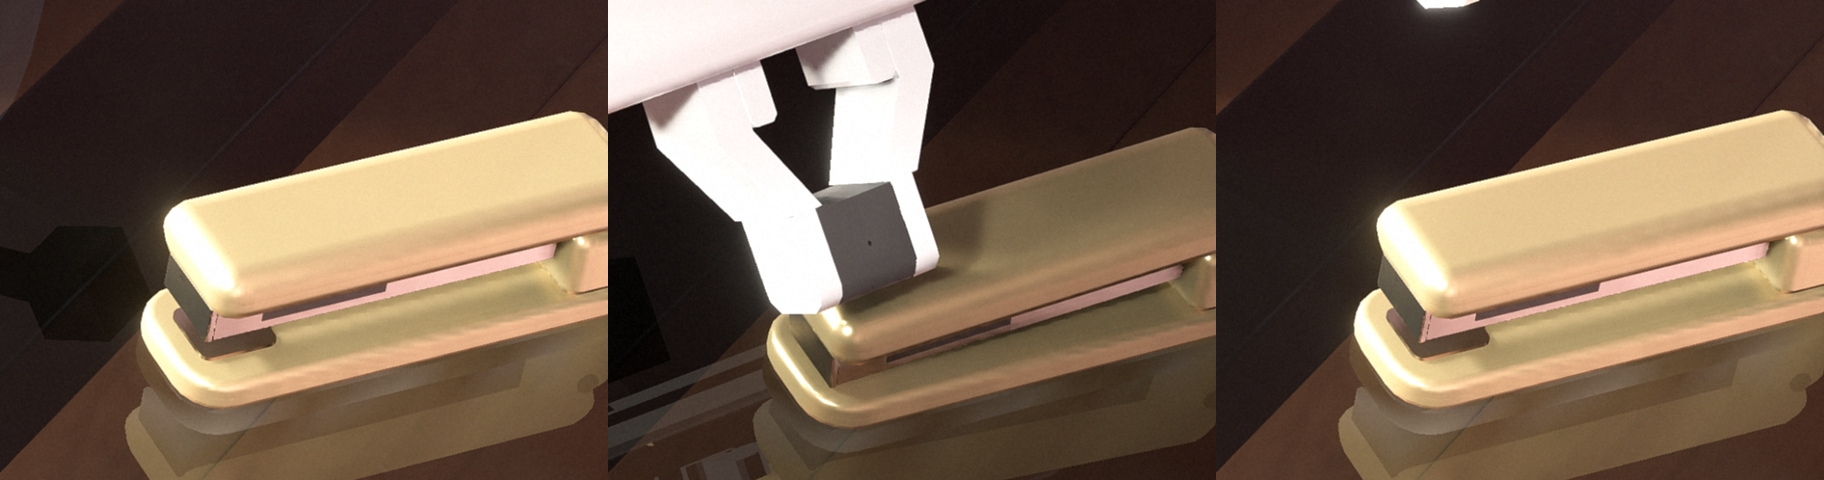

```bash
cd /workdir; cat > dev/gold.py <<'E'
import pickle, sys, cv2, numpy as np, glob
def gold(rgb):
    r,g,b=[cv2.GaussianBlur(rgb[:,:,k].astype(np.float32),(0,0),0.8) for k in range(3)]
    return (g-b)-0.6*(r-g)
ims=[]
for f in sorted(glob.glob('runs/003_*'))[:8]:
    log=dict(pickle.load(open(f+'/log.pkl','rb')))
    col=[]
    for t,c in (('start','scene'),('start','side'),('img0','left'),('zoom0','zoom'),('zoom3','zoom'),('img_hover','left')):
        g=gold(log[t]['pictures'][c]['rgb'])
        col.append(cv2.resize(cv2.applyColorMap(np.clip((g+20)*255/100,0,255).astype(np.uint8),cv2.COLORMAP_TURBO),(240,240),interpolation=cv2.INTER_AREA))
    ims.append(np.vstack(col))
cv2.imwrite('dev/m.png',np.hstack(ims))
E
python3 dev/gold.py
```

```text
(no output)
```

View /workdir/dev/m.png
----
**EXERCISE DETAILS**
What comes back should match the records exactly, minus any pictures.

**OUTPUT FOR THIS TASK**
```bash
cd /workdir; cat > dev/gold.py <<'E'
import pickle, sys, cv2, numpy as np, glob
def gold(rgb):
    r,g,b=[cv2.GaussianBlur(rgb[:,:,k].astype(np.float32),(0,0),0.8) for k in range(3)]
    return (g-b)-0.6*(r-g)
ims=[]
for f in sorted(glob.glob('runs/003_*'))[:8]:
    log=dict(pickle.load(open(f+'/log.pkl','rb')))
    col=[]
    for t,c in (('start','scene'),('start','side'),('img0','left'),('zoom0','zoom'),('zoom3','zoom'),('img_hover','left')):
        g=gold(log[t]['pictures'][c]['rgb'])
        col.append(cv2.resize(cv2.applyColorMap(np.clip((g+20)*255/100,0,255).astype(np.uint8),cv2.COLORMAP_TURBO),(240,240),interpolation=cv2.INTER_AREA))
    ims.append(np.vstack(col))
cv2.imwrite('dev/m.png',np.hstack(ims))
E
python3 dev/gold.py
```

```text
(no output)
```

View /workdir/dev/m.png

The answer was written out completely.